La literatura de consumo que fomenta la industria del libro busca la rentabilidad económica, pero la cuestión es si sirve de trampolín para otro tipo de lecturas

Librería La Casa del Libro, en Gran Vía, Madrid.

En el Día del Libro, el ciudadano curioso se va a encontrar con decenas de recomendaciones de libros y el consejo general de leer a menudo. Pero, ¿leer por leer? ¿Da igual lo que se lea? ¿Lo importante es el hábito, más que el contenido? Puede ser que la literatura llamada de consumo o ‘best seller’ que impulsa la industria del libro pueda llegar a convertirse en una pasarela para que el lector acceda a otro tipo de creación literaria. Pero también puede ser que el libro de consumo fácil sea un fin en sí mismo y que no provoque a sus lectores ganas de aventurarse en otros estilos.
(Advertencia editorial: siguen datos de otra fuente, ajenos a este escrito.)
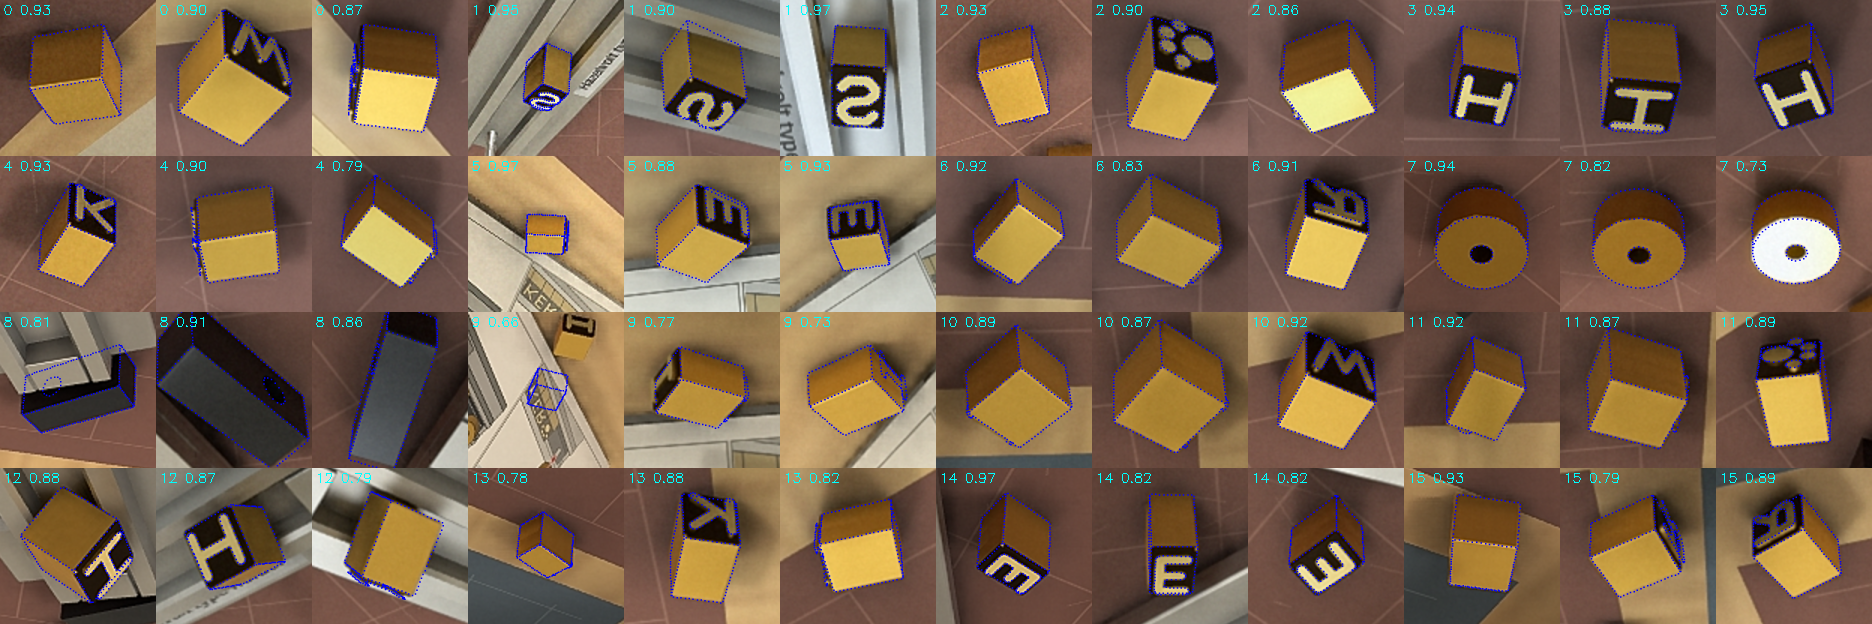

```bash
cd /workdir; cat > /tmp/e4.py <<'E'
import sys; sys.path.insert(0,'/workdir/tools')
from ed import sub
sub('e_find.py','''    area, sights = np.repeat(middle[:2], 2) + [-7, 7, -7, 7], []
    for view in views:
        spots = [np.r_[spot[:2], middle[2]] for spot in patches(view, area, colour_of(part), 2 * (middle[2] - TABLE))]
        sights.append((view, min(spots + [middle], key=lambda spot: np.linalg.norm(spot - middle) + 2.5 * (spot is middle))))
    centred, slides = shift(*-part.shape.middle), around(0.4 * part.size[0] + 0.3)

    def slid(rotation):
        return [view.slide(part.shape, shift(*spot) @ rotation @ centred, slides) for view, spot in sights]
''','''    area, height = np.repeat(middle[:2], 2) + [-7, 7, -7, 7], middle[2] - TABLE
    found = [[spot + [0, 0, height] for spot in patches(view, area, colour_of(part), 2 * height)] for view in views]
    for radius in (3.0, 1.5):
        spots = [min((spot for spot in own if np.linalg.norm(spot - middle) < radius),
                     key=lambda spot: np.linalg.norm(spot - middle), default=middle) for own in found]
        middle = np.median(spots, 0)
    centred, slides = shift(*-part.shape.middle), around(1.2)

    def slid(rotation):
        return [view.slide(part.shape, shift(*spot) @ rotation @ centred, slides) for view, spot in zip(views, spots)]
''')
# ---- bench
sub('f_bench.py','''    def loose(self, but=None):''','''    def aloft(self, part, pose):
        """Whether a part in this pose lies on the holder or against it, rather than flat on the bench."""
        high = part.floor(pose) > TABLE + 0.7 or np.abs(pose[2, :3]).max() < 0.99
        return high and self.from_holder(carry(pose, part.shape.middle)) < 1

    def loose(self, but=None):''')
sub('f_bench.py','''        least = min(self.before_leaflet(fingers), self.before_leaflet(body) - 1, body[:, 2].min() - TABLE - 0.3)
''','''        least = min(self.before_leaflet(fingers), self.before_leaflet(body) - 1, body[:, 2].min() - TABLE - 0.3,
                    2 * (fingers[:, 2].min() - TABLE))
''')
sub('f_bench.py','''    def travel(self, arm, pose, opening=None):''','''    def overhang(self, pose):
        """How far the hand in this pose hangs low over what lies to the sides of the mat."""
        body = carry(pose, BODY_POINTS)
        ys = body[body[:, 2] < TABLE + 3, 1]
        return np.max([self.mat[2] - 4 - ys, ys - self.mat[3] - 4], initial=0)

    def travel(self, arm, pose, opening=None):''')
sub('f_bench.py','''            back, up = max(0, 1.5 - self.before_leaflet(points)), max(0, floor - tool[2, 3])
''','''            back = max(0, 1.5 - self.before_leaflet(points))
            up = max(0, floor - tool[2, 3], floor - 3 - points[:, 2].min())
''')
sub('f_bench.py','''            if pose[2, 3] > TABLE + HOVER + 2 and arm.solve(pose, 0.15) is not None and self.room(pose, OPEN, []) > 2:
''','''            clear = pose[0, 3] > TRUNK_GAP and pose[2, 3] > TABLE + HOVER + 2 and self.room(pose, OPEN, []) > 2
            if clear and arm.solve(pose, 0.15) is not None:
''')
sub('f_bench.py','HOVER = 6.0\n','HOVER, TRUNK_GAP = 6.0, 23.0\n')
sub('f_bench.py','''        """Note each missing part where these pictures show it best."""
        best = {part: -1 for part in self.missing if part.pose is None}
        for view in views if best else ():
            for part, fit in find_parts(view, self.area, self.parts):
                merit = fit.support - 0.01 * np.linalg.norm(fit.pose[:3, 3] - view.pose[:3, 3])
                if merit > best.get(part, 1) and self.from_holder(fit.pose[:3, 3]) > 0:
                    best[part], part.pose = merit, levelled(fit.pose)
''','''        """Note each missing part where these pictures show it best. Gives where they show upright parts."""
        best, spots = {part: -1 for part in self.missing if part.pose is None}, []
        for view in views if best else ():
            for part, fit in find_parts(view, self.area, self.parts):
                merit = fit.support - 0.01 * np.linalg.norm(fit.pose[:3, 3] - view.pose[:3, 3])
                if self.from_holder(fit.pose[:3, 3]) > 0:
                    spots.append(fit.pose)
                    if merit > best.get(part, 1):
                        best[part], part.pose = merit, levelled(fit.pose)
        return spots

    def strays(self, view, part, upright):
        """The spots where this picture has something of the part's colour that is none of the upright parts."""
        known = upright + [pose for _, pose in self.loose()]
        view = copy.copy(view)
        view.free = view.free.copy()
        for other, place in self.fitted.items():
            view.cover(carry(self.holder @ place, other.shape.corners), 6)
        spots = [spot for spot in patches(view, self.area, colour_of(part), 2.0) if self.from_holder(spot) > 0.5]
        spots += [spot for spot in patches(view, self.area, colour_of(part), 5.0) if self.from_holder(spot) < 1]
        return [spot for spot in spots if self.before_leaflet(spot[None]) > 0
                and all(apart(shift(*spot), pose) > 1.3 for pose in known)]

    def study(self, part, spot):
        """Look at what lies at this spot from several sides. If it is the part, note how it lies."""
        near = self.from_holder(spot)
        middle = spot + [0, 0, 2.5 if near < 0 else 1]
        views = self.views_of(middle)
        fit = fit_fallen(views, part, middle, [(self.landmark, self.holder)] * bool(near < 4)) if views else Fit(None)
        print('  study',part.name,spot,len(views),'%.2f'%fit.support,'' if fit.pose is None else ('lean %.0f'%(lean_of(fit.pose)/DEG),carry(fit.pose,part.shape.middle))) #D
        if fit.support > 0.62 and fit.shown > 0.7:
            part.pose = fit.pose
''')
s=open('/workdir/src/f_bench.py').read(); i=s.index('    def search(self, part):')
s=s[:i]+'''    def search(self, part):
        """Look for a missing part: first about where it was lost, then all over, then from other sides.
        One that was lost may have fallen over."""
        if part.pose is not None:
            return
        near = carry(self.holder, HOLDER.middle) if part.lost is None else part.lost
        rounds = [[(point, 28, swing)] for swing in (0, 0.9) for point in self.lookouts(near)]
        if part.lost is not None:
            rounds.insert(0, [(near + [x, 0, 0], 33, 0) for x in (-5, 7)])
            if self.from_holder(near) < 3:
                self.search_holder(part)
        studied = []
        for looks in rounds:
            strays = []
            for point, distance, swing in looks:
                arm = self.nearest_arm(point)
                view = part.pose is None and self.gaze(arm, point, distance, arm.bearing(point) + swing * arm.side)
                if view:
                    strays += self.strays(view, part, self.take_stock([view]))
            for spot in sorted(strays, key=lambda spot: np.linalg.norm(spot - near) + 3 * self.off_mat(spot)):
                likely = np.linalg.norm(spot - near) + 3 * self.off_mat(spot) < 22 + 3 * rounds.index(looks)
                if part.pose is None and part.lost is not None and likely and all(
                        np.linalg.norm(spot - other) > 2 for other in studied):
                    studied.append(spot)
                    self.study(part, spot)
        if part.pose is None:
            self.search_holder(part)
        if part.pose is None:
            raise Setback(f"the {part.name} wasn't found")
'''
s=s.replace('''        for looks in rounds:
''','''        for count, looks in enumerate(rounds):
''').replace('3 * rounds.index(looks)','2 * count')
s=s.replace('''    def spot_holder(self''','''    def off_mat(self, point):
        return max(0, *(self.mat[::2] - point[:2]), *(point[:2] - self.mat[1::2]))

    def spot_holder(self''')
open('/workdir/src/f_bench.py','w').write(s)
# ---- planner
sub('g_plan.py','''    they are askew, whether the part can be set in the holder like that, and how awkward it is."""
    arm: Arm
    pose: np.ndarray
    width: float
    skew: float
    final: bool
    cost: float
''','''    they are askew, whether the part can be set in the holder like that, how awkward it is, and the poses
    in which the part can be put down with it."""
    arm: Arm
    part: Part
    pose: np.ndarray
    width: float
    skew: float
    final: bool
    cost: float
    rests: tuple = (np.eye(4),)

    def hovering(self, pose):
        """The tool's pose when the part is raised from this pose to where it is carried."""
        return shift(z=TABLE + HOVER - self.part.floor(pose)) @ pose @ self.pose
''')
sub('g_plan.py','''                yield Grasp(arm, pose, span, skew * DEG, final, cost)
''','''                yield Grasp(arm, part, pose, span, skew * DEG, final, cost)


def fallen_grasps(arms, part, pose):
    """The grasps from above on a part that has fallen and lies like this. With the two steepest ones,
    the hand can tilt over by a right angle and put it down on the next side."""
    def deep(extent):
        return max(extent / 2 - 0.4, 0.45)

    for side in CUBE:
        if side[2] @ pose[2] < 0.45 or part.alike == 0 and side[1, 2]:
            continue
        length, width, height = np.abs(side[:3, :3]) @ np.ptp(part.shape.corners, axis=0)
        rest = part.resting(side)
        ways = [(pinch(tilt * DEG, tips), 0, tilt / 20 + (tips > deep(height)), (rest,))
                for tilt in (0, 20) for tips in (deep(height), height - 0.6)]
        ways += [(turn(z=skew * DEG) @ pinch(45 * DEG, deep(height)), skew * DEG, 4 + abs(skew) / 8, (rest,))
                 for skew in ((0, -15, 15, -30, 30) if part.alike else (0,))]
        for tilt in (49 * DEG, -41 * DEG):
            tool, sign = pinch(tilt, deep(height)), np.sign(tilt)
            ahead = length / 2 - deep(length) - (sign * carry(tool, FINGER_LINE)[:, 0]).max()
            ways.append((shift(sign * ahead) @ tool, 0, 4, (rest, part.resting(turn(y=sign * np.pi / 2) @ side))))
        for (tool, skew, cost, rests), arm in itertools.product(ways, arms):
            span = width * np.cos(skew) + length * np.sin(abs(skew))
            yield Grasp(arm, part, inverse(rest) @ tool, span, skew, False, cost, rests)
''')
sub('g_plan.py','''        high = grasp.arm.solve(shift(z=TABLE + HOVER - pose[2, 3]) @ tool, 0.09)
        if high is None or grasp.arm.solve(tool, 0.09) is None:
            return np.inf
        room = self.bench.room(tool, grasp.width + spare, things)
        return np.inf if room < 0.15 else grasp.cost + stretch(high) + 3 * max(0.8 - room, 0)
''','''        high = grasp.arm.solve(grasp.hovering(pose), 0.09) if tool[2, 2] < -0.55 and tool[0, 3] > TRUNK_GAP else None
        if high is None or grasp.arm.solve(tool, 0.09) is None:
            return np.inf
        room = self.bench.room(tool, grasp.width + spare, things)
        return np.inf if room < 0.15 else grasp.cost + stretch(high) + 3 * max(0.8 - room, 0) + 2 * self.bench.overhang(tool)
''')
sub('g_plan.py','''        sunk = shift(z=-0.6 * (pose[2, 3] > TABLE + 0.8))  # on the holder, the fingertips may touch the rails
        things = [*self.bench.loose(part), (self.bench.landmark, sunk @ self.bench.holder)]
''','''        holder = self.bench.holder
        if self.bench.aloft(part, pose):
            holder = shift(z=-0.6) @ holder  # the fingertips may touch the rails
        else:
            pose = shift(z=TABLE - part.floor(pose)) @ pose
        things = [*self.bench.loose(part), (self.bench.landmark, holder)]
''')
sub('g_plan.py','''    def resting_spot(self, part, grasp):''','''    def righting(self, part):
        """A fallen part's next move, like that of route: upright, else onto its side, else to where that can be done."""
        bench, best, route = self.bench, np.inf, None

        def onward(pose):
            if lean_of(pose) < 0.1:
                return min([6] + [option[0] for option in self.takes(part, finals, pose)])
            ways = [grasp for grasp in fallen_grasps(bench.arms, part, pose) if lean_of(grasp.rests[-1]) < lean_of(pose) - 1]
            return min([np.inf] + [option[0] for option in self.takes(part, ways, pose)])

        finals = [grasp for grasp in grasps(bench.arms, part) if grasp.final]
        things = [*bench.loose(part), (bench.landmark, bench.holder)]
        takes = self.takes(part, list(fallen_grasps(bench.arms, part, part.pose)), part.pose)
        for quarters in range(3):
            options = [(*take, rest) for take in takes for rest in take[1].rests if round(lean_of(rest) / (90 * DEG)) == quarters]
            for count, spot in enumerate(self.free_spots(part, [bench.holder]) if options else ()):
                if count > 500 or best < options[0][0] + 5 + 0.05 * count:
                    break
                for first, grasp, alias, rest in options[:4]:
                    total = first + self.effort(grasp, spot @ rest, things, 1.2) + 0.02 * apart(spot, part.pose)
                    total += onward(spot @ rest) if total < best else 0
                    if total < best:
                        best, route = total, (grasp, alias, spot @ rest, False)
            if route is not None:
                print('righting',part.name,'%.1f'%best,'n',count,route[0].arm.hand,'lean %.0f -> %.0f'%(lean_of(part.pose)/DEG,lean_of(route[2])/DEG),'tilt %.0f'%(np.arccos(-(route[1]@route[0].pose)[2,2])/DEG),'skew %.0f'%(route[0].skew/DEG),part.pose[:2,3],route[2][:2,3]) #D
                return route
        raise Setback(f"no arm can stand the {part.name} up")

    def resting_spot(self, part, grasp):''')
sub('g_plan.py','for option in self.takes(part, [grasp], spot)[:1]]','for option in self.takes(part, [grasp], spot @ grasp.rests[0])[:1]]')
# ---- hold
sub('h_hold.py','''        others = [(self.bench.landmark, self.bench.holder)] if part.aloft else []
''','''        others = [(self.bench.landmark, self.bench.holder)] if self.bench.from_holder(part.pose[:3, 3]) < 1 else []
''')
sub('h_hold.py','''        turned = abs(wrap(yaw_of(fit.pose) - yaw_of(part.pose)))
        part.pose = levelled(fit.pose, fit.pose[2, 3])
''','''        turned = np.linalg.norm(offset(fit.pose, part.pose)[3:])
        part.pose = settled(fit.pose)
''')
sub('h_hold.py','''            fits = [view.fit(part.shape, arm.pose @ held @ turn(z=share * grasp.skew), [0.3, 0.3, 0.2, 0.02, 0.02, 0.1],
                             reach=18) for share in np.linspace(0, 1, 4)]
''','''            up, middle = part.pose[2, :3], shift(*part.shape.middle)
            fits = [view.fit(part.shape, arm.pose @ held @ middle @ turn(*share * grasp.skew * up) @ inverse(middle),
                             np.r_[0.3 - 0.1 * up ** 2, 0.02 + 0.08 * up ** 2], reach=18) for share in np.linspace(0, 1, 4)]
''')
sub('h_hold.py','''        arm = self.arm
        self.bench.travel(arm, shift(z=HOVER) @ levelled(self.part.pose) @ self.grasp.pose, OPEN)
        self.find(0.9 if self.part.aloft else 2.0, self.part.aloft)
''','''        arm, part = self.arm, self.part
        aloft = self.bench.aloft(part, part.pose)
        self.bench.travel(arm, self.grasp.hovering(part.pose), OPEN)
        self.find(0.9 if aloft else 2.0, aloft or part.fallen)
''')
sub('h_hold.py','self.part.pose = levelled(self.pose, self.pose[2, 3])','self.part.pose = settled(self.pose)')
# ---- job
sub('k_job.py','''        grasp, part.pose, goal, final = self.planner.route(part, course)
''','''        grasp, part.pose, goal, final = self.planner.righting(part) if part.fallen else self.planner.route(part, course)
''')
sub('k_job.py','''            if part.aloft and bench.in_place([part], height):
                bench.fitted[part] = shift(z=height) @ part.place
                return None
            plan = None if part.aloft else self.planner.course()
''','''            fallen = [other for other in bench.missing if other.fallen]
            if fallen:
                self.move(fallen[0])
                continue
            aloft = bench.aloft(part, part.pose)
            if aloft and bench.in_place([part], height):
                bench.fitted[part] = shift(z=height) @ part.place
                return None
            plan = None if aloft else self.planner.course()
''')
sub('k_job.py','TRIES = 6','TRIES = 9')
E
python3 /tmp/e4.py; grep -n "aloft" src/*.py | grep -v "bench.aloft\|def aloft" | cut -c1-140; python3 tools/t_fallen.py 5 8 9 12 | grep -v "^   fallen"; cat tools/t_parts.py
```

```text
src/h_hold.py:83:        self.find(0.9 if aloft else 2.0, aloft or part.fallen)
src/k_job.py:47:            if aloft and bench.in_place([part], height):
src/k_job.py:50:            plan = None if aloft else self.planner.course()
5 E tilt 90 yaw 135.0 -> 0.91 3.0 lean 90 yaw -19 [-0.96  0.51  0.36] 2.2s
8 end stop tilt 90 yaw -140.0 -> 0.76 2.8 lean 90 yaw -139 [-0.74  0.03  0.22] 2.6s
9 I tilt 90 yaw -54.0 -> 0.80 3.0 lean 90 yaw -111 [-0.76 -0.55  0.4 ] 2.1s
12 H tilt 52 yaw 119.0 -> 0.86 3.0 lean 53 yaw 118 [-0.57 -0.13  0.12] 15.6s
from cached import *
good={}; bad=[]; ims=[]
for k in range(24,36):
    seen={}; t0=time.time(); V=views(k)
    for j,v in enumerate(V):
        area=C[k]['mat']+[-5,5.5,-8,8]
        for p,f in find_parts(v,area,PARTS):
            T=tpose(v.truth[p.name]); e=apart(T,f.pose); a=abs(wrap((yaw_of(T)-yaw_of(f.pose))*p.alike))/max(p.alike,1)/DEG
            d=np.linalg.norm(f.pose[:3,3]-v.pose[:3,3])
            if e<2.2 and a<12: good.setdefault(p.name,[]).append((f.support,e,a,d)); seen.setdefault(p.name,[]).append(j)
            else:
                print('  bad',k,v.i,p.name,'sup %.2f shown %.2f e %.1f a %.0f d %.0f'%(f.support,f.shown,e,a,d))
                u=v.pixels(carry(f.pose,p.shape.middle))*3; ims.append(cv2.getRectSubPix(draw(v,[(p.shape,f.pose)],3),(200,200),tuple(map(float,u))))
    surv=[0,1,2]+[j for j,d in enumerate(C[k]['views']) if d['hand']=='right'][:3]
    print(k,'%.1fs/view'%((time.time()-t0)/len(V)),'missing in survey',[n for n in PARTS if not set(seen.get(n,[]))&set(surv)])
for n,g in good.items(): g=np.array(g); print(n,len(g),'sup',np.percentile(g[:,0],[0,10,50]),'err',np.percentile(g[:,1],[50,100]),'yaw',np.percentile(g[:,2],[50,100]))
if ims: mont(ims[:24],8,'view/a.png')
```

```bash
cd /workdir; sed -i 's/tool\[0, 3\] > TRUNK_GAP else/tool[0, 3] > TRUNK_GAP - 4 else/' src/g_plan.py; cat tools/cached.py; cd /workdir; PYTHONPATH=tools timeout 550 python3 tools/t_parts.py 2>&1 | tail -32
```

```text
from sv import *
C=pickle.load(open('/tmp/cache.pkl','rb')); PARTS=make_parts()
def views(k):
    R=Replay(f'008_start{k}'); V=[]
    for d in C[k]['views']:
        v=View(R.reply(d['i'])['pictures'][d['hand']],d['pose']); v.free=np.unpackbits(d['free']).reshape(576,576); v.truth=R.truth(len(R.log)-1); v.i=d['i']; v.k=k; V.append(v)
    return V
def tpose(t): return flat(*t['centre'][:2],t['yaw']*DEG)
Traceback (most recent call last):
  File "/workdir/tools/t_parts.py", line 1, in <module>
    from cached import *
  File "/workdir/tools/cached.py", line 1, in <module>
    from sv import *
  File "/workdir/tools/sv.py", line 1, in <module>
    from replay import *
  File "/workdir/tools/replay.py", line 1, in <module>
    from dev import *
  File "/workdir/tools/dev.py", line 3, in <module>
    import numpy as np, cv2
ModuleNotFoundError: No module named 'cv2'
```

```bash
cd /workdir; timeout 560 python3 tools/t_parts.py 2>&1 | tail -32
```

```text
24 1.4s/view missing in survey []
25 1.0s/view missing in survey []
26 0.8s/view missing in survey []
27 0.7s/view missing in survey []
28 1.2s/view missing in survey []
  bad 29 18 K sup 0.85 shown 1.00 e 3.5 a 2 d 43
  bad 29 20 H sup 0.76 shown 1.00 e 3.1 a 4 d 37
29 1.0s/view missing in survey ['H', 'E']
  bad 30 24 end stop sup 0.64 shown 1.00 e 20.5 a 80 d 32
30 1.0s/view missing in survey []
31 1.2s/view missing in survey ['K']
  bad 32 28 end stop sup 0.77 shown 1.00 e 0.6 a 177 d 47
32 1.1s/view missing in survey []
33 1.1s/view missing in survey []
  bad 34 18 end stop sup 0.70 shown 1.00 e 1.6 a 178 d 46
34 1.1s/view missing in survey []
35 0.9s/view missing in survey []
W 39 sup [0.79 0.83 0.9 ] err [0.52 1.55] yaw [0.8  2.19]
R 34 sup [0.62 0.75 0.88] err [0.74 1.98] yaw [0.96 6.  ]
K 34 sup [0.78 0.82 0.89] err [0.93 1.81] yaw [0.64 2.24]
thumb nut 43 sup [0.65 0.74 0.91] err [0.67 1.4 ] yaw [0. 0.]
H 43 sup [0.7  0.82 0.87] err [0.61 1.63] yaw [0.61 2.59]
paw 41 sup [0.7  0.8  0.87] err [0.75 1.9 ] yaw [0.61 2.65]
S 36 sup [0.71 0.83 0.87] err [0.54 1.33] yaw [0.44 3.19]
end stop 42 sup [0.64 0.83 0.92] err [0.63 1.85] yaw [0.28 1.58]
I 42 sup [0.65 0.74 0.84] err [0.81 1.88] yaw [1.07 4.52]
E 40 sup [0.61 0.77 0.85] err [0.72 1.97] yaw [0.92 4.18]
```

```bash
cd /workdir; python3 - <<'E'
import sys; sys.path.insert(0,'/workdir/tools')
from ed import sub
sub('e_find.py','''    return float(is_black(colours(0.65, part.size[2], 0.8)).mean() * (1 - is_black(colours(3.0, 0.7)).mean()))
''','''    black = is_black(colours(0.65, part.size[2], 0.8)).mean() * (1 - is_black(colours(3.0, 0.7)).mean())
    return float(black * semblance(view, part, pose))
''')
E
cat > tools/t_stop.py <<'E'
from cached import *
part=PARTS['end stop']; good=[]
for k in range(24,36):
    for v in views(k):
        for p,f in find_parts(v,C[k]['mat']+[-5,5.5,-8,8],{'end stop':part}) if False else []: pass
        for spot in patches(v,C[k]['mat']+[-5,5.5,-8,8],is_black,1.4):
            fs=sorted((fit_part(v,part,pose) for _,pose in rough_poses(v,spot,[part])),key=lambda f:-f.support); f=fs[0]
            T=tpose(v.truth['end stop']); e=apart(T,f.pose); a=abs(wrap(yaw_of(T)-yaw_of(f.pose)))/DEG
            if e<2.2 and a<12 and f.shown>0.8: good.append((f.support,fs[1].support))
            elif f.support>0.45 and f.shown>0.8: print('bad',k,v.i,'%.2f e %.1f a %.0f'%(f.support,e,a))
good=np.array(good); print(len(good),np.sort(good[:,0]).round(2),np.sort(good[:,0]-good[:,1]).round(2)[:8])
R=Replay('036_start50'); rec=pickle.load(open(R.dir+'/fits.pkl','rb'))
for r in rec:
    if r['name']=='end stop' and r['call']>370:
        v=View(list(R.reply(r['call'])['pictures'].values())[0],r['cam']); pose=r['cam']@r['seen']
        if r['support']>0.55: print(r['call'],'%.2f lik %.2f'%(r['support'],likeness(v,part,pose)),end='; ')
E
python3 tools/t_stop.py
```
Para el escritor Alberto Manguel no todos los lectores son iguales y esa evolución no tiene por qué darse, mientras la escritora y periodista Laura Fernández sostiene, basándose entre otras en su experiencia personal, que la lectura es un proceso que, si es habitual, lleva a la exploración de otras formas de literatura.


No todas las lecturas son iguales

Alberto Manguel

No todas las lecturas son iguales; tampoco los lectores. Es claro que toda jerarquía depende de la medida que usamos para establecerla, y si esa medida es el grado de riqueza intelectual y emocional que una lectura puede brindarnos, hay sin duda textos más generosos y más duraderos que otros, libros que nos sorprenden de manera distinta cada vez que volvemos a ellos. A estos textos inagotables solemos llamarlos clásicos, clásicos para un solo lector a veces. Como dijo famosamente Italo Calvino, “un clásico es un libro que nunca acaba de decir lo que tiene que decir”.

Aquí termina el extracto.